When Suez broke, the Iraqi ruling order seemed to be decadent and obsolete. There was a general feeling that the Hashemites were passing slowly but decisively from the Iraqi scene. It had been only in 1953 that young Faisal II had taken over his kingdom, and the Iraqi Cabinet, resplendent in evening tails, had greeted the young King at the end of his oath-taking ceremony. That year he had been given a pair of silver candelabra from the Duke of Gloucester on behalf of the young Queen Elizabeth II of Great Britain.
38
By 1957, this all seemed like a distant memory, as restless and volatile crowds gathered menacingly in the streets of Baghdad.
There had been uprisings in the Iraqi capital before. In 1948 and 1952, there had been demonstrations, with protesters complaining about increased living costs and poor wages. These had been quelled, although hundreds had been killed. In 1956, a further uprising had been sparked by the attack on Egypt by Britain, France and Israel in October that year, an external event, which had provoked a large proportion of urban opinion. On 1 November 1956, martial law was declared in Baghdad, and there had been serious riots in Najaf and Mosul, as well as in the capital itself. Nuri now controlled the police, the army and the press. His paranoia was such that he was wary of giving the army the ammunition it needed. He resorted to ‘a judicious distribution of ammunition' in order to ‘hold the army in check'.
39
The revolution that eventually broke out in Iraq in July 1958 has been aptly described as a ‘landmark in the history of the Middle East'.
40
In May, civil war erupted in Lebanon which Hussein, King of Jordan, Faisal II's cousin and Harrow contemporary, feared would spread to his kingdom. Hussein requested that Iraqi troops be sent to Jordan to protect its borders. Nuri and Faisal II agreed to send two brigades, and these were promptly ordered to begin their march west to that country. Nuri, perhaps reluctantly, agreed to issue the brigades with the ammunition which would be needed to fulfil King Hussein's request. The relevant army units, based in barracks seventy miles to the north of Baghdad, were ordered to march southwards to the trans-desert road. One brigade was under the command of Brigadier Abdul Karim al-Qasim, an austere, non-smoking bachelor.
The other was under Colonel Abdul Salam Arif. The two brigades marched south and converged on Baghdad in the early hours of 14 July.
41
The night of 13 July was a leisurely affair at the Qasr al-Rihab, the Royal Palace in Baghdad.
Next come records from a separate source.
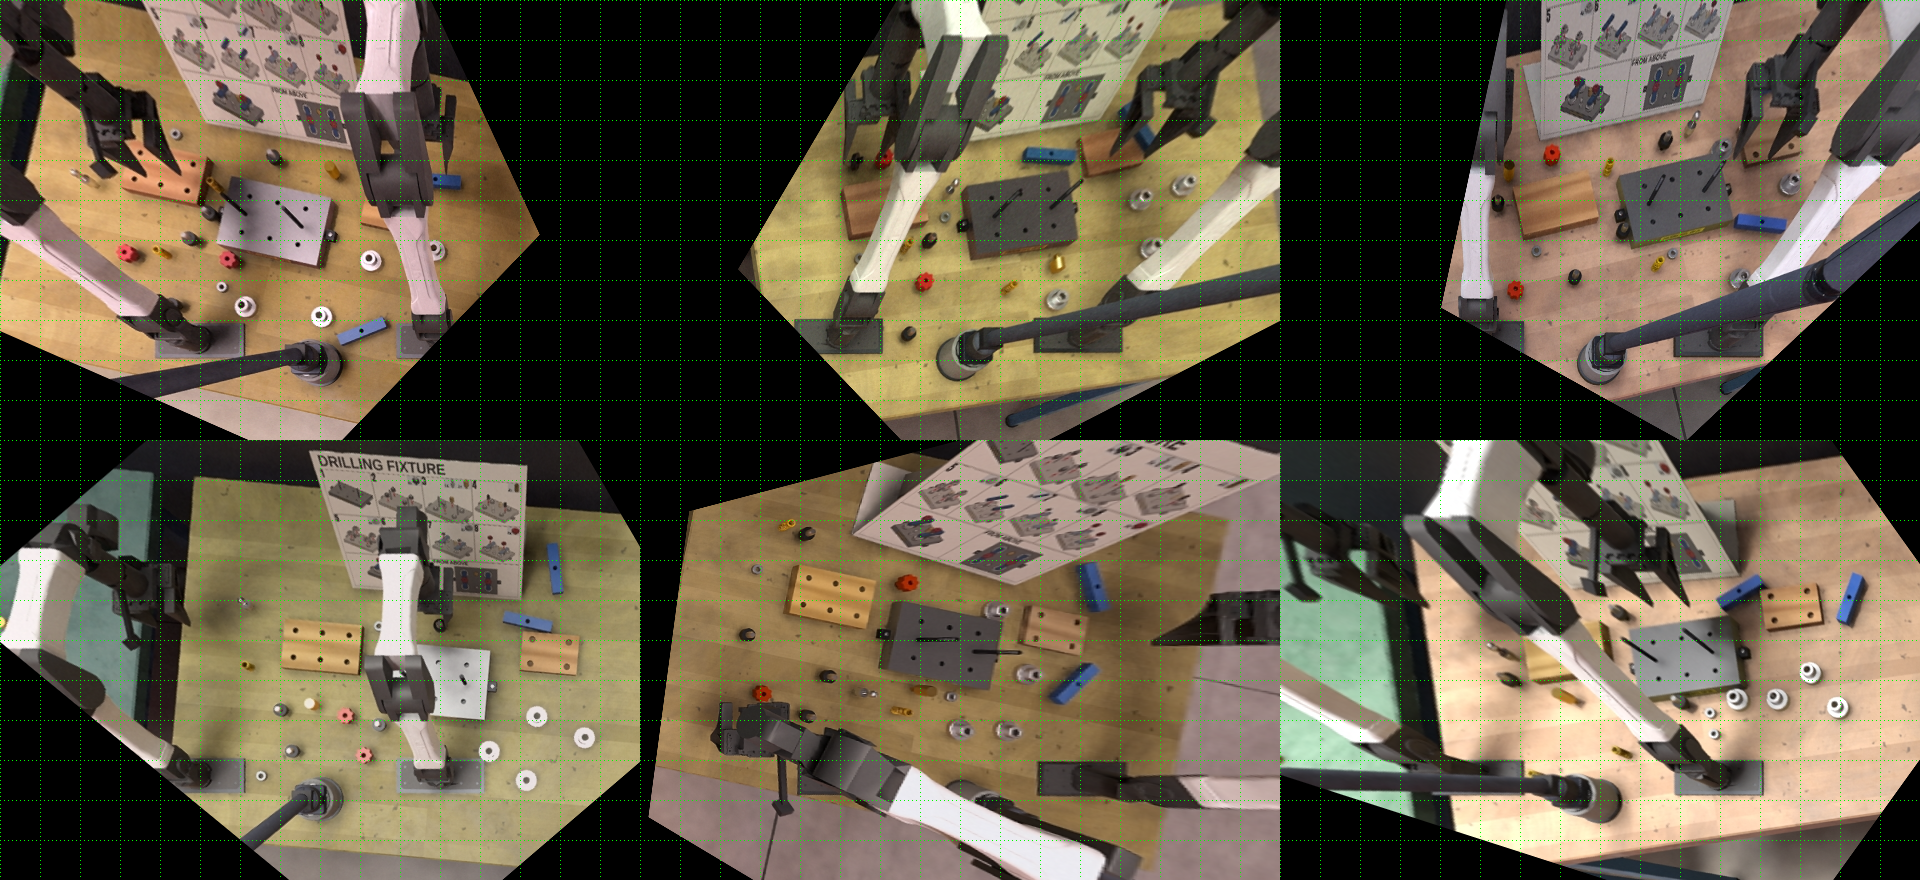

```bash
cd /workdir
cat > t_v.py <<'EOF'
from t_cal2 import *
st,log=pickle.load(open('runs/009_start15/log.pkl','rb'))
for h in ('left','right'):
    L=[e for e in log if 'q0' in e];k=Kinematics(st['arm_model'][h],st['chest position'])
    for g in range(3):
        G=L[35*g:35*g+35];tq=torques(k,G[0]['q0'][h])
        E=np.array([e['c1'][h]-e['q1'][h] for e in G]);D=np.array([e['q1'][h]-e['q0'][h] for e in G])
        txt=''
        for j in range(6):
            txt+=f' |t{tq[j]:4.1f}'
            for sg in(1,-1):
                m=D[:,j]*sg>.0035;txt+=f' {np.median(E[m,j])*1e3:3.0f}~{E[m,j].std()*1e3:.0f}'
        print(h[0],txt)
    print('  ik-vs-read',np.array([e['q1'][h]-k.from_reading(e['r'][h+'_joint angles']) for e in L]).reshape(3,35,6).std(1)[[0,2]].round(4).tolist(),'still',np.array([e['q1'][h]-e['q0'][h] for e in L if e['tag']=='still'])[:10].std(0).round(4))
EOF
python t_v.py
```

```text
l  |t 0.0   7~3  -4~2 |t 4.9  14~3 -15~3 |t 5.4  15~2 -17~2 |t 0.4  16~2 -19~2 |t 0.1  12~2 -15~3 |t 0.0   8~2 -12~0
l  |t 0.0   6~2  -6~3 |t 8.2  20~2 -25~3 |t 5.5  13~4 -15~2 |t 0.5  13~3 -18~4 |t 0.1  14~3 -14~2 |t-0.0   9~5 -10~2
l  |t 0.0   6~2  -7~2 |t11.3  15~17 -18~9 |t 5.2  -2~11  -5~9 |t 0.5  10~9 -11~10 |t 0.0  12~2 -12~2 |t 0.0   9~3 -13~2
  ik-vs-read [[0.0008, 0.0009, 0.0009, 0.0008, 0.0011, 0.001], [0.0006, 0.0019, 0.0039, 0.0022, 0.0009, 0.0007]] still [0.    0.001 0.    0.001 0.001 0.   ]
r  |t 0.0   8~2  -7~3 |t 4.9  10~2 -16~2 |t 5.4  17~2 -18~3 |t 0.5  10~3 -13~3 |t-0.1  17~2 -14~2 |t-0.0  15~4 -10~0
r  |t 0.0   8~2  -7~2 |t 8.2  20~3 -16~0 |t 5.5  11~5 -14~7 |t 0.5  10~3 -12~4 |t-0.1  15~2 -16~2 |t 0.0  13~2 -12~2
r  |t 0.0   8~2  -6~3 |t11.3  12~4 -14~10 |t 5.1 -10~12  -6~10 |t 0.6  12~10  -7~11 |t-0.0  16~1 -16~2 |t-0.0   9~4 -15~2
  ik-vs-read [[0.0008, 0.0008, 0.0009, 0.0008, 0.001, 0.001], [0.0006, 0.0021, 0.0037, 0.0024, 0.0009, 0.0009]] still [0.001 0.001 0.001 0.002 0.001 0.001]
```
The King and his court were watching a private performance of the musical
The Pajama Game
, a silly romance, set in a pyjama factory, which enjoyed wide popularity in the 1950s. At about five o'clock in the morning, Colonel Arif's tanks arrived at the palace. Behind them, a crowd of young men started to congregate. The palace was surrounded, but for a while the guards resisted. On hearing gunfire, the King, the Crown Prince and other family members and servants came down into the courtyard to face their enemies. The barber who went daily to the palace to shave the King and the Crown Prince had been admitted at a side door as usual, but escaped as soon as he saw the King and Crown Prince talking in the courtyard to a semicircle of officers on the other side. It was now about 7.45 in the morning. As the royal entourage chattered, a captain of Arif's brigade emerged from the front entrance with a submachine gun in his hand and fired a volley of shots. This prompted a ‘burst of bullets from every direction'. The King, the Crown Prince and two servants fell, mortally wounded, to the ground. Two of the revolutionary officers also fell.
42
The events of 14 July stirred the Baghdad crowds to new heights of fury. One witness recalled how the ‘mob arrived at the palace in buses, on lorries, on anything they could lay their hands on'; their anti-British sentiments were all too obvious: all that was required to incite them to more acts of violence was a ‘few hysterically screamed words about filthy Imperialistic British'.
43
One group of enraged youths seized the Crown Prince's body and dragged it for miles. By the time it reached King Faisal Circle, the body was in shreds. What was left of it was mutilated, cut into pieces and hung from a telephone pole in front of the Ministry of Defence.
44
But where was Nuri As-Said? When news of the revolution first broke, he had immediately gone into hiding. For a day and a night he took refuge with a friend and then, on the morning of the 15th, he left the house in a car, dressed as a woman, in a black chador. The driver was heading for another friendly house but was delayed in congested traffic. At this point, Nuri rashly decided to run for safety. He got out of the car, only
to trip in the street, whereupon–as if in grim echo of
The Pajama Game
–a boy of about fifteen glimpsed his pyjamas under the chador. No Iraqi woman would wear pyjamas beneath her chador, and the boy, in amused surprise, half jokingly cried, ‘There goes Nuri.' Nuri was immediately shot dead. The mob went wild, and the Prime Minister's body was mutilated and dragged through the streets. Thousands of Iraqis saw the headless, armless, legless trunk of a body being pulled behind a lorry. The body was believed to be Nuri's.
45
The royal palace was pillaged and burned, as was Nuri's home. The British Embassy was attacked by marauding groups of young boys, ranging in age from twelve to twenty. For two days, these gangs, reinforced by older men, roamed wildly through Baghdad, without any restraint from the civil authorities.
46
Throughout July British families left Iraq, as they no longer felt safe. The British, perhaps dazzled by Lawrence of Arabia and late Victorian romanticism, had been steadfast in their support for the royal family they had established, but Iraq had moved on. The world of the Anglo-Arab Hashemites–their well-cut suits, their Harrow School accents, their easy, urbane charm–had been brutally destroyed by a violent Baghdad mob, who knew nothing of that world. Iraq was now a republic.
4
Saddam Hussein and Beyond
A traditional Anglican service commemorating the life and legacy of the Hashemite rulers of Iraq was held on 30 July 1958 in the Queen's Chapel of the Savoy, just off the Strand. The congregation sang Psalm 23, ‘The Lord is my shepherd, therefore can I lack nothing'. The priest quoted Ecclesiasticus: ‘Let us now praise famous men, and our fathers that begat us.' The Knights Grand Cross of the Royal Victorian Order gathered to mourn their fallen comrades. King Faisal, Crown Prince Abdullah and General Nuri As-Said had all been honorary Knights of the Order.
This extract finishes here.